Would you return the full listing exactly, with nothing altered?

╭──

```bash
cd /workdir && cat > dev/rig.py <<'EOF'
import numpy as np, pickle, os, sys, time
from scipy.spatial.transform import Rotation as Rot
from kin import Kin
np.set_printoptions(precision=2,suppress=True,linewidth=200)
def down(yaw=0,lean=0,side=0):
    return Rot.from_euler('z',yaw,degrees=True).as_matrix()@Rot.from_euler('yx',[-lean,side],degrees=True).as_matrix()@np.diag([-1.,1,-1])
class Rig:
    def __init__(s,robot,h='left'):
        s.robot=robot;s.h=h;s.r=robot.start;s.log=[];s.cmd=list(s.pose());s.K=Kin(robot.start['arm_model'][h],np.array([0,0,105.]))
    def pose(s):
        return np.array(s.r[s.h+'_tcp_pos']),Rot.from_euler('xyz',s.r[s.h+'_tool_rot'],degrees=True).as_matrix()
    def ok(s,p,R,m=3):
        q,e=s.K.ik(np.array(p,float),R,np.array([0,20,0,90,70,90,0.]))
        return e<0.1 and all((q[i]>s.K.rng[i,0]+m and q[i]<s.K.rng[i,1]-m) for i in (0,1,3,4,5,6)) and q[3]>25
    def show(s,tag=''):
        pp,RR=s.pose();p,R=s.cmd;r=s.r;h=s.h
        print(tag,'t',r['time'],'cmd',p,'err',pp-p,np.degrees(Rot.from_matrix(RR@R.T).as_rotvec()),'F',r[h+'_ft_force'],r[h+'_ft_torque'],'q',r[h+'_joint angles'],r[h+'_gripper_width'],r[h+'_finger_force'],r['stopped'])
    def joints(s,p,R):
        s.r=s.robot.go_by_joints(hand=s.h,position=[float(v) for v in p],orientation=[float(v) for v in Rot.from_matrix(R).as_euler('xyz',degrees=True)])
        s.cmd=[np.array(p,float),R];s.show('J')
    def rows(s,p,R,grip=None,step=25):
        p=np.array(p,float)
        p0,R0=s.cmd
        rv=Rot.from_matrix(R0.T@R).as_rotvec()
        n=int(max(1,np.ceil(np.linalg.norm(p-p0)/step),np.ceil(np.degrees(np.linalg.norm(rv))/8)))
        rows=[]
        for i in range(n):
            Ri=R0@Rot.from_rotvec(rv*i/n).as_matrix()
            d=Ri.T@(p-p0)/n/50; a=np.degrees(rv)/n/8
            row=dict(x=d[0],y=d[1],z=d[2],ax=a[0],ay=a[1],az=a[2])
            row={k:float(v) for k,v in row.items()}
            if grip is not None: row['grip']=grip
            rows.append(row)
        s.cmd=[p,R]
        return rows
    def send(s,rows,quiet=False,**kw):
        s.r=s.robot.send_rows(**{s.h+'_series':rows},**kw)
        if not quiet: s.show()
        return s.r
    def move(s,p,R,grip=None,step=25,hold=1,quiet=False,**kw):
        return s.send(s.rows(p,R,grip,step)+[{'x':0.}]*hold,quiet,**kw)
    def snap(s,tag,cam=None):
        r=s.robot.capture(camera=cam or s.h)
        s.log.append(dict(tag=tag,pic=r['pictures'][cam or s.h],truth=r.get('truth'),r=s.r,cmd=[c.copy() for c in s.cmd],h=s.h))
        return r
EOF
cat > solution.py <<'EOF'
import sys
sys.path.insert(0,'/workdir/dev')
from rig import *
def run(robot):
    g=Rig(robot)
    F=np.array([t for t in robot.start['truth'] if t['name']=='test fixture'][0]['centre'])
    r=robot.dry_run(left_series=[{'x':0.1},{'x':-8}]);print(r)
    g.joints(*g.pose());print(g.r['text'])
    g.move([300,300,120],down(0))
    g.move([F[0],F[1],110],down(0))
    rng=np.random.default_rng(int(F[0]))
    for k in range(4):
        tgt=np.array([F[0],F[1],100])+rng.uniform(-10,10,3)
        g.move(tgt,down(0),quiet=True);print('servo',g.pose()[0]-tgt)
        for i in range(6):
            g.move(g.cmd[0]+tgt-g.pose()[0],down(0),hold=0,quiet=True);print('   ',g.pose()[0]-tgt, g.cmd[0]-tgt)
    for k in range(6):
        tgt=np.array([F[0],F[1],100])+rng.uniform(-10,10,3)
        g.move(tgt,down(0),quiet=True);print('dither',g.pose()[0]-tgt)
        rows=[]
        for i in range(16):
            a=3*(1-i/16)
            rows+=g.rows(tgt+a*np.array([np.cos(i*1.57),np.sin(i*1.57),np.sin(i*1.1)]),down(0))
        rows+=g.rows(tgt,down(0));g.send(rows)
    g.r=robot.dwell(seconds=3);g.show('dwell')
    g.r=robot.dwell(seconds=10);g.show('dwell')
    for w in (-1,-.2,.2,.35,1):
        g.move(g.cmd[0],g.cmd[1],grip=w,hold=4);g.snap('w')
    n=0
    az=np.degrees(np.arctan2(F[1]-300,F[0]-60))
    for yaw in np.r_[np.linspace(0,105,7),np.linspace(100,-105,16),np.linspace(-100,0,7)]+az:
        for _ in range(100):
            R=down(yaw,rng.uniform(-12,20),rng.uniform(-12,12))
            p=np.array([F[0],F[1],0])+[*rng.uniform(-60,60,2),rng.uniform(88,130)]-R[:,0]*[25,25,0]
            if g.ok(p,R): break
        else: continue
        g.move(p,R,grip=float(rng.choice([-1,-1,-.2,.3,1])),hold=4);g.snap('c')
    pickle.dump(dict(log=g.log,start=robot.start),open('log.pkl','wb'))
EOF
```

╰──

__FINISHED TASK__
```bash
cd /workdir && cat > dev/rig.py <<'EOF'
import numpy as np, pickle, os, sys, time
from scipy.spatial.transform import Rotation as Rot
from kin import Kin
np.set_printoptions(precision=2,suppress=True,linewidth=200)
def down(yaw=0,lean=0,side=0):
    return Rot.from_euler('z',yaw,degrees=True).as_matrix()@Rot.from_euler('yx',[-lean,side],degrees=True).as_matrix()@np.diag([-1.,1,-1])
class Rig:
    def __init__(s,robot,h='left'):
        s.robot=robot;s.h=h;s.r=robot.start;s.log=[];s.cmd=list(s.pose());s.K=Kin(robot.start['arm_model'][h],np.array([0,0,105.]))
    def pose(s):
        return np.array(s.r[s.h+'_tcp_pos']),Rot.from_euler('xyz',s.r[s.h+'_tool_rot'],degrees=True).as_matrix()
    def ok(s,p,R,m=3):
        q,e=s.K.ik(np.array(p,float),R,np.array([0,20,0,90,70,90,0.]))
        return e<0.1 and all((q[i]>s.K.rng[i,0]+m and q[i]<s.K.rng[i,1]-m) for i in (0,1,3,4,5,6)) and q[3]>25
    def show(s,tag=''):
        pp,RR=s.pose();p,R=s.cmd;r=s.r;h=s.h
        print(tag,'t',r['time'],'cmd',p,'err',pp-p,np.degrees(Rot.from_matrix(RR@R.T).as_rotvec()),'F',r[h+'_ft_force'],r[h+'_ft_torque'],'q',r[h+'_joint angles'],r[h+'_gripper_width'],r[h+'_finger_force'],r['stopped'])
    def joints(s,p,R):
        s.r=s.robot.go_by_joints(hand=s.h,position=[float(v) for v in p],orientation=[float(v) for v in Rot.from_matrix(R).as_euler('xyz',degrees=True)])
        s.cmd=[np.array(p,float),R];s.show('J')
    def rows(s,p,R,grip=None,step=25):
        p=np.array(p,float)
        p0,R0=s.cmd
        rv=Rot.from_matrix(R0.T@R).as_rotvec()
        n=int(max(1,np.ceil(np.linalg.norm(p-p0)/step),np.ceil(np.degrees(np.linalg.norm(rv))/8)))
        rows=[]
        for i in range(n):
            Ri=R0@Rot.from_rotvec(rv*i/n).as_matrix()
            d=Ri.T@(p-p0)/n/50; a=np.degrees(rv)/n/8
            row=dict(x=d[0],y=d[1],z=d[2],ax=a[0],ay=a[1],az=a[2])
            row={k:float(v) for k,v in row.items()}
            if grip is not None: row['grip']=grip
            rows.append(row)
        s.cmd=[p,R]
        return rows
    def send(s,rows,quiet=False,**kw):
        s.r=s.robot.send_rows(**{s.h+'_series':rows},**kw)
        if not quiet: s.show()
        return s.r
    def move(s,p,R,grip=None,step=25,hold=1,quiet=False,**kw):
        return s.send(s.rows(p,R,grip,step)+[{'x':0.}]*hold,quiet,**kw)
    def snap(s,tag,cam=None):
        r=s.robot.capture(camera=cam or s.h)
        s.log.append(dict(tag=tag,pic=r['pictures'][cam or s.h],truth=r.get('truth'),r=s.r,cmd=[c.copy() for c in s.cmd],h=s.h))
        return r
EOF
cat > solution.py <<'EOF'
import sys
sys.path.insert(0,'/workdir/dev')
from rig import *
def run(robot):
    g=Rig(robot)
    F=np.array([t for t in robot.start['truth'] if t['name']=='test fixture'][0]['centre'])
    r=robot.dry_run(left_series=[{'x':0.1},{'x':-8}]);print(r)
    g.joints(*g.pose());print(g.r['text'])
    g.move([300,300,120],down(0))
    g.move([F[0],F[1],110],down(0))
    rng=np.random.default_rng(int(F[0]))
    for k in range(4):
        tgt=np.array([F[0],F[1],100])+rng.uniform(-10,10,3)
        g.move(tgt,down(0),quiet=True);print('servo',g.pose()[0]-tgt)
        for i in range(6):
            g.move(g.cmd[0]+tgt-g.pose()[0],down(0),hold=0,quiet=True);print('   ',g.pose()[0]-tgt, g.cmd[0]-tgt)
    for k in range(6):
        tgt=np.array([F[0],F[1],100])+rng.uniform(-10,10,3)
        g.move(tgt,down(0),quiet=True);print('dither',g.pose()[0]-tgt)
        rows=[]
        for i in range(16):
            a=3*(1-i/16)
            rows+=g.rows(tgt+a*np.array([np.cos(i*1.57),np.sin(i*1.57),np.sin(i*1.1)]),down(0))
        rows+=g.rows(tgt,down(0));g.send(rows)
    g.r=robot.dwell(seconds=3);g.show('dwell')
    g.r=robot.dwell(seconds=10);g.show('dwell')
    for w in (-1,-.2,.2,.35,1):
        g.move(g.cmd[0],g.cmd[1],grip=w,hold=4);g.snap('w')
    n=0
    az=np.degrees(np.arctan2(F[1]-300,F[0]-60))
    for yaw in np.r_[np.linspace(0,105,7),np.linspace(100,-105,16),np.linspace(-100,0,7)]+az:
        for _ in range(100):
            R=down(yaw,rng.uniform(-12,20),rng.uniform(-12,12))
            p=np.array([F[0],F[1],0])+[*rng.uniform(-60,60,2),rng.uniform(88,130)]-R[:,0]*[25,25,0]
            if g.ok(p,R): break
        else: continue
        g.move(p,R,grip=float(rng.choice([-1,-1,-.2,.3,1])),hold=4);g.snap('c')
    pickle.dump(dict(log=g.log,start=robot.start),open('log.pkl','wb'))
EOF
```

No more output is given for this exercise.